New York Life Foundation Awards $1.4 Million to National Center for School Crisis and Bereavement
The New York Life Foundation has announced a four-year, $1.4 million grant to the National Center for School Crisis and Bereavement to fund ongoing operations and build its capacity to provide bereavement resources in schools.
Located at St. Christopher's Hospital for Children and the Drexel University College of Medicine, the center provides counsel and training to school professionals, mental health providers, and other professionals who work with grieving children and families.
The grant also will be used to establish the Coalition to Support Grieving Students, an effort to bring together national educational associations to provide the expertise required to develop bereavement resources such as training modules, guided learning, talking points, and supportive materials. The initiative is believed to be the first of its kind.
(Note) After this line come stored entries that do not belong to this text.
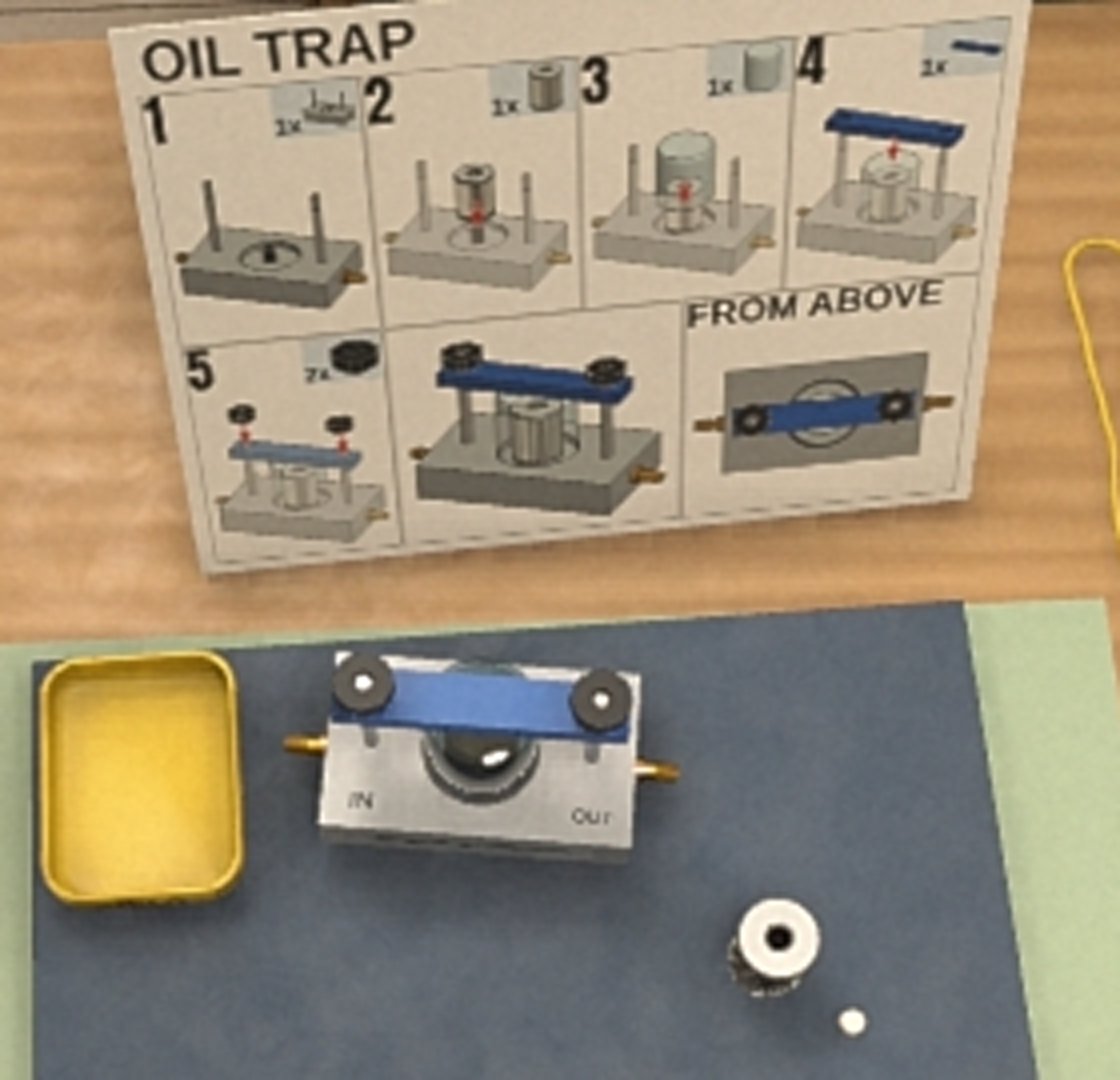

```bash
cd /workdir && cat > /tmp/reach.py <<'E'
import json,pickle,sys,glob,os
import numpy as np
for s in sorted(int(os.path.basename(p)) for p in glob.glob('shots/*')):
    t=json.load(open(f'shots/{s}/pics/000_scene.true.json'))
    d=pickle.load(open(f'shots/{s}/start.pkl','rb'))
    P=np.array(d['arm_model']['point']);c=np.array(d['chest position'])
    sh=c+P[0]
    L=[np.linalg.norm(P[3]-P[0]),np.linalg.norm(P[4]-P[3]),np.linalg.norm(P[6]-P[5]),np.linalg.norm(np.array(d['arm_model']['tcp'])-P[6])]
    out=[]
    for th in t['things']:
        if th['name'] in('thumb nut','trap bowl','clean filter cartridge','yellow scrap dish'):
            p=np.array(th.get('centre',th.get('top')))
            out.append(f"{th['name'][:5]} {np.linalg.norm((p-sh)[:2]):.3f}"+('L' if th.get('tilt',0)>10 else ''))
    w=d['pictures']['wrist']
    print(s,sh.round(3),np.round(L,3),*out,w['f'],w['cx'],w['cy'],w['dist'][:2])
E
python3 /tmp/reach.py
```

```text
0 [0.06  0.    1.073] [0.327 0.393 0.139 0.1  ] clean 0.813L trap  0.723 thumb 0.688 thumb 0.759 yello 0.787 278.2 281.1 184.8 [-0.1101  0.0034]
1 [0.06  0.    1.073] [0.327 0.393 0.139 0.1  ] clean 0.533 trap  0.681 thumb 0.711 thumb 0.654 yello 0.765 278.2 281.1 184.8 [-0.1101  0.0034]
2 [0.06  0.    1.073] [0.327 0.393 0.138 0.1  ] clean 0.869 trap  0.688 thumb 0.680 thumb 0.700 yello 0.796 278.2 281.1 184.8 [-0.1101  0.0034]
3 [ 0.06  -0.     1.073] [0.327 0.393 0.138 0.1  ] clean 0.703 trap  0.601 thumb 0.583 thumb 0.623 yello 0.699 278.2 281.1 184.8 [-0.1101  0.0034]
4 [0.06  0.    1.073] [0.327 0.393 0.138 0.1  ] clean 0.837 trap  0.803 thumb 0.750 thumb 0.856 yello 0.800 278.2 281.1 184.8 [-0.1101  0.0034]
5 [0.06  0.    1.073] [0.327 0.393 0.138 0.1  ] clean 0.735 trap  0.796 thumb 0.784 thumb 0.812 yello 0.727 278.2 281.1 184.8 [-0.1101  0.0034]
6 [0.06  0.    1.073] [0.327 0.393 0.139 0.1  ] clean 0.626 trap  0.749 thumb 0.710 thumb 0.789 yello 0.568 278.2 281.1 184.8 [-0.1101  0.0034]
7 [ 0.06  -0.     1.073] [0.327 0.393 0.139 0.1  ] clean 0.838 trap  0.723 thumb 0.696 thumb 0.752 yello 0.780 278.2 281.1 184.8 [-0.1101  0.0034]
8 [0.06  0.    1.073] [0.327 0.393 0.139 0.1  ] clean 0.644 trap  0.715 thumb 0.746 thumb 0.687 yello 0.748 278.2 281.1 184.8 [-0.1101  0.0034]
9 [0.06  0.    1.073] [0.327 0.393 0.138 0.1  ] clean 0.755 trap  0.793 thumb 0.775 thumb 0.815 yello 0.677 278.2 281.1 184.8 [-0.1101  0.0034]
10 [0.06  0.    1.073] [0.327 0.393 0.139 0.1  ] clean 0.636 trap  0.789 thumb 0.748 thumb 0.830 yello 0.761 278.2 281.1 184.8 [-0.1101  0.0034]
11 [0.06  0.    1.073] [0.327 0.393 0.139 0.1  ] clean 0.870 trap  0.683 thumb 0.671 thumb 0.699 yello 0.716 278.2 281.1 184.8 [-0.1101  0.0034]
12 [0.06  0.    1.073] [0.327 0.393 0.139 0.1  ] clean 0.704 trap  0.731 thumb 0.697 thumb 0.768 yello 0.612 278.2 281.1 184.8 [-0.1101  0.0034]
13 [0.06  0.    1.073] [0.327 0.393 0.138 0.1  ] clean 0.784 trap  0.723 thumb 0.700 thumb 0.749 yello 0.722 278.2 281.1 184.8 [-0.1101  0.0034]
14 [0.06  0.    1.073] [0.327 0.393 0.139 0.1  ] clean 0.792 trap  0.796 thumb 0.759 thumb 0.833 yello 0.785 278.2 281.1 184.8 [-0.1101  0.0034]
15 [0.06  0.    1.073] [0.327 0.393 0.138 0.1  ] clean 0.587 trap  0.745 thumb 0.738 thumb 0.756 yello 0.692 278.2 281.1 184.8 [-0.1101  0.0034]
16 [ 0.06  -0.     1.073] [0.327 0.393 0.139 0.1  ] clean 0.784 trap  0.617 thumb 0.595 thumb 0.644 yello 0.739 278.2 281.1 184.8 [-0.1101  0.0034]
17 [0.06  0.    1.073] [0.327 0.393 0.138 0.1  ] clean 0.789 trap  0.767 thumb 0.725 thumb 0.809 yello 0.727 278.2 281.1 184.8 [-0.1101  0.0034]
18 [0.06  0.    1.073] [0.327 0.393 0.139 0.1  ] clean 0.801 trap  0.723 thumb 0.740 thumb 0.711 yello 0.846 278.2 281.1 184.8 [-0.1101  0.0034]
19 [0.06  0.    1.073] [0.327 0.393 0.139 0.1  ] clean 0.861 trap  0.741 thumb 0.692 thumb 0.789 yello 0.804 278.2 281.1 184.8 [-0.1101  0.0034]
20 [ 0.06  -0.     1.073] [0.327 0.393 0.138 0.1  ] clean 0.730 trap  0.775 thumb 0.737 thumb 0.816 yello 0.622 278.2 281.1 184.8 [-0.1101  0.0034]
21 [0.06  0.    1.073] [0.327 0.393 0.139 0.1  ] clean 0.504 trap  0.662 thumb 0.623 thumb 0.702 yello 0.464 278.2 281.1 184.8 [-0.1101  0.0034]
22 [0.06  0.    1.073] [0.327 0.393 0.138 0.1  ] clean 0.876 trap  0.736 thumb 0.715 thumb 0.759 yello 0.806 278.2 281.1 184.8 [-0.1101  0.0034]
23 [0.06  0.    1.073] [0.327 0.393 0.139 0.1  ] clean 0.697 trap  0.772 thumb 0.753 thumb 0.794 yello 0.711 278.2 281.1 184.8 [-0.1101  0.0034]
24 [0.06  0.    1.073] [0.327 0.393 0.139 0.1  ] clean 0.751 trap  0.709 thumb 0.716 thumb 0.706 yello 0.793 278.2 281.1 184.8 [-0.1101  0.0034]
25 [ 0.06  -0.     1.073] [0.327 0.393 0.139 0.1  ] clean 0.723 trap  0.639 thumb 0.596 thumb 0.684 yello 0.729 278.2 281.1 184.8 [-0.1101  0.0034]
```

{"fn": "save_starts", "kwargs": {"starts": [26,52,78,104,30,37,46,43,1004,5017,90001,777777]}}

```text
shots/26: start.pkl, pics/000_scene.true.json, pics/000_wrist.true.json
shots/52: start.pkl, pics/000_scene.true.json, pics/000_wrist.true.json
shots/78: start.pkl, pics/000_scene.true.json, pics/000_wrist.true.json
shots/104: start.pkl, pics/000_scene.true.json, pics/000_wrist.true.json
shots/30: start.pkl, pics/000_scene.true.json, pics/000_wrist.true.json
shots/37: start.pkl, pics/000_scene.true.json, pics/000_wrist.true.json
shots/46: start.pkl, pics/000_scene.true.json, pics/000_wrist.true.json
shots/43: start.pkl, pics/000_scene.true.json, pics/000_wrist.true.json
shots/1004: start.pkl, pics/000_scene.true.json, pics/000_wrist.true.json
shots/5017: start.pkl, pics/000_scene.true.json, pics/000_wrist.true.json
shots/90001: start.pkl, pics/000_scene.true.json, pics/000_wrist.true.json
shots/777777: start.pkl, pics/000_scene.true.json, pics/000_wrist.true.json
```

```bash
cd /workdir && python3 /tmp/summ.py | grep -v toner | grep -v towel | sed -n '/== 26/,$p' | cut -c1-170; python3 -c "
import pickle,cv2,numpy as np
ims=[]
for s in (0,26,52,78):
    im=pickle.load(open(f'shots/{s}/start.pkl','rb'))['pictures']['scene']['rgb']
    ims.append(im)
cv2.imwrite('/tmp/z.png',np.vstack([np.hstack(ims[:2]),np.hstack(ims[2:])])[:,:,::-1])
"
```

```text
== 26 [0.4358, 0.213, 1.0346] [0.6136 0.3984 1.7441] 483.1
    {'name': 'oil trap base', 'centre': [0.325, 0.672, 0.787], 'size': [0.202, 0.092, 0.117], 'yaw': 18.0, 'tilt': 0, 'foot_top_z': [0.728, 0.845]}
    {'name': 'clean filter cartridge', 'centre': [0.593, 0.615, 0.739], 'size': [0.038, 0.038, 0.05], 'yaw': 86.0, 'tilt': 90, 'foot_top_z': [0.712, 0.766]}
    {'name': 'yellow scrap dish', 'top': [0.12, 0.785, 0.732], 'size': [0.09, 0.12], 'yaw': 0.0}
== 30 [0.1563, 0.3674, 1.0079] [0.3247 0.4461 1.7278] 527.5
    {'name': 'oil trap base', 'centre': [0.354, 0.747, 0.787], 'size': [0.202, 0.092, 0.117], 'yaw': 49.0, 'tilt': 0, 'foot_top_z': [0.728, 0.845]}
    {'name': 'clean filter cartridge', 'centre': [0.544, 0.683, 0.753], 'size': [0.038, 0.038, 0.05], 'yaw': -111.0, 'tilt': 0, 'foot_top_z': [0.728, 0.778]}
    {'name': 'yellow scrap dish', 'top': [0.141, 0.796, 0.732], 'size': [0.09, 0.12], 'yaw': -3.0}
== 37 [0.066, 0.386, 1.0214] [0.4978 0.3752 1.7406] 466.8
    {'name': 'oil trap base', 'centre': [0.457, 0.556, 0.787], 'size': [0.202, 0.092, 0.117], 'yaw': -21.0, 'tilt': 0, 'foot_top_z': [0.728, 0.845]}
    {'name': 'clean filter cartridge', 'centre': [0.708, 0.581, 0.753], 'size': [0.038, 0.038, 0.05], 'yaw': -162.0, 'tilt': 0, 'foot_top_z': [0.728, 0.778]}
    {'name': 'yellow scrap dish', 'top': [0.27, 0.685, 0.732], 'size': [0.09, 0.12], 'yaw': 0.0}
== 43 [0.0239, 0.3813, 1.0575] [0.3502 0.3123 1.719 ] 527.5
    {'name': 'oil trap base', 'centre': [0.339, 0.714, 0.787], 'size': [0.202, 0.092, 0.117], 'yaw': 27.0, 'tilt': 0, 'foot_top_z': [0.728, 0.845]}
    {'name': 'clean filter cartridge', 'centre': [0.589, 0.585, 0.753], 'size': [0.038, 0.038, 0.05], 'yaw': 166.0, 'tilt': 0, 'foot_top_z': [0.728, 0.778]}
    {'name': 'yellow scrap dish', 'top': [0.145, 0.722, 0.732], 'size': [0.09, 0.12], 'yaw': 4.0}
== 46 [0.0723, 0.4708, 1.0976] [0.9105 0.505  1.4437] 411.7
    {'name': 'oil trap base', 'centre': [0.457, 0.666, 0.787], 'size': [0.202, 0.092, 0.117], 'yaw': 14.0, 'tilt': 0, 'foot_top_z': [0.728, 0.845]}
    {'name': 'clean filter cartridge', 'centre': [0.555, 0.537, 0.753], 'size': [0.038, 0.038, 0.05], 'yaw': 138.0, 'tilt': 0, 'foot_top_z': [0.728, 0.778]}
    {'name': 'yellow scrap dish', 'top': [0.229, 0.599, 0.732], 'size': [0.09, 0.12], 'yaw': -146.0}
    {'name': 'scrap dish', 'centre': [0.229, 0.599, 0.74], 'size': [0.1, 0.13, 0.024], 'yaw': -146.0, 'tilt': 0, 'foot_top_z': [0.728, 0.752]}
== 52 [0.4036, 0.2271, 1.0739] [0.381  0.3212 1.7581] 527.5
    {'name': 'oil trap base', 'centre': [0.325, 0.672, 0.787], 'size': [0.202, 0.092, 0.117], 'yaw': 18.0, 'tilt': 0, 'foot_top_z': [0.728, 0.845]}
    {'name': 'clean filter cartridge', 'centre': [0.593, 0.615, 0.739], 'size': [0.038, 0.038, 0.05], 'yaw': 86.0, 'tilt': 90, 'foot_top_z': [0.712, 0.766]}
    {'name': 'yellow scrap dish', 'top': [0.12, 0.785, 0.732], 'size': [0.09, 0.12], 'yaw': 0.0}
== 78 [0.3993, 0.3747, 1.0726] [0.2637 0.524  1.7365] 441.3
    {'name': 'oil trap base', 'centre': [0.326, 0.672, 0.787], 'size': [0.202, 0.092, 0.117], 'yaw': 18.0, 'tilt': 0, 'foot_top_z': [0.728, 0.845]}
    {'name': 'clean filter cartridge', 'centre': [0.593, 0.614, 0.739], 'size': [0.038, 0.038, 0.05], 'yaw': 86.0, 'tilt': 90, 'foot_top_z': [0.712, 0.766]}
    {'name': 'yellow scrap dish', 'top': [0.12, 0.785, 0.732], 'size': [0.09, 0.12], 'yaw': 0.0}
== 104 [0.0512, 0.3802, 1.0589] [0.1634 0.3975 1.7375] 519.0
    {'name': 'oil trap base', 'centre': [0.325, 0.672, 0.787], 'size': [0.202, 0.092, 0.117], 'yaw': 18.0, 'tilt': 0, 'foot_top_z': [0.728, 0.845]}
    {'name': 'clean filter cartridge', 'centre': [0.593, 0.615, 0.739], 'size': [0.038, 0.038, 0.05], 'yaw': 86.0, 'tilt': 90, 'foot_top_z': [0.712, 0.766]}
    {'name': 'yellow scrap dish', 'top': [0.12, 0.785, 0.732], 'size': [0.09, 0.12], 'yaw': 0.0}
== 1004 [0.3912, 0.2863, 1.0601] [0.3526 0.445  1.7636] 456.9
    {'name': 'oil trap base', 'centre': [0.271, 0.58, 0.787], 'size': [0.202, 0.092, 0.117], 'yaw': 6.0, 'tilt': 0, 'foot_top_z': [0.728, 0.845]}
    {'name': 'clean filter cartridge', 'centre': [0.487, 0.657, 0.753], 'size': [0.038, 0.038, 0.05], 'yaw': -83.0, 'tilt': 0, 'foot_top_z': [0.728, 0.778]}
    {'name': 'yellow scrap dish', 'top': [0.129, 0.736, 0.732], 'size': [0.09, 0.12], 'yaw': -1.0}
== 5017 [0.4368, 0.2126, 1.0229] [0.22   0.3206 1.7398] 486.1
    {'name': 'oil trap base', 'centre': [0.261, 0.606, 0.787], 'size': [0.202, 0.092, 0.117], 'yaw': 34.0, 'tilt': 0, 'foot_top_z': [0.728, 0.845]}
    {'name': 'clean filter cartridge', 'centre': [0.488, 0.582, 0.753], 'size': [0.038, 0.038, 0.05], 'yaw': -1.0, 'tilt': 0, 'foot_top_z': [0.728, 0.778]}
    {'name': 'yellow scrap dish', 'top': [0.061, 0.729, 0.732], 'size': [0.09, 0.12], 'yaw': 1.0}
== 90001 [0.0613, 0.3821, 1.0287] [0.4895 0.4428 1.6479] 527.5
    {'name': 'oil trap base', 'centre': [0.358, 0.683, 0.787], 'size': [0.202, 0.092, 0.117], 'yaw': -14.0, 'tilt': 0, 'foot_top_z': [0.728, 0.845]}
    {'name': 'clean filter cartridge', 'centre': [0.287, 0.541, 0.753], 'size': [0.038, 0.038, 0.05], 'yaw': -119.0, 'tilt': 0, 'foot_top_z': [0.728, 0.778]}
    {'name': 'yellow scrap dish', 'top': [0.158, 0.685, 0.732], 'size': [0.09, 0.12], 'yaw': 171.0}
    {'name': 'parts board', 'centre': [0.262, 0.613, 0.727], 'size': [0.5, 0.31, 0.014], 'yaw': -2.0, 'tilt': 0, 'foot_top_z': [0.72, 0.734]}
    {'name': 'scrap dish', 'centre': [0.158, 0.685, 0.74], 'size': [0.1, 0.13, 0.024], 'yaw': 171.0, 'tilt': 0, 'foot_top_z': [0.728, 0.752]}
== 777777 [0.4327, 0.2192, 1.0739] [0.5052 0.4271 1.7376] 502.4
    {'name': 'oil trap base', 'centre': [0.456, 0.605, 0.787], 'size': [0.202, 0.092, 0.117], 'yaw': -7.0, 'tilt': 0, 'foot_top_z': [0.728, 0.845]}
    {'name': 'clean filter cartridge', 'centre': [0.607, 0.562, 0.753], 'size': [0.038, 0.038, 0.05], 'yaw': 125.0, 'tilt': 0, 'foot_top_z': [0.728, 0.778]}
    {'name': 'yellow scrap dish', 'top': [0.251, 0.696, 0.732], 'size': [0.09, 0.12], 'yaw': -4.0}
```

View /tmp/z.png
"We are proud to be part of this critical project that will create a centralized, widely accepted resource that will provide educators and other school personnel with the information and training they need to help grieving children in K through twelfth grade," said National Center for School Crisis and Bereavement director David Schonfeld, a pediatrician-in-chief at St. Christopher's and chair of the Department of Pediatrics at the Drexel University College of Medicine. "The primary goal of the project is to recognize the important role that schools play in supporting children at times of loss and to empower educators and other school personnel to support grieving children in the school setting."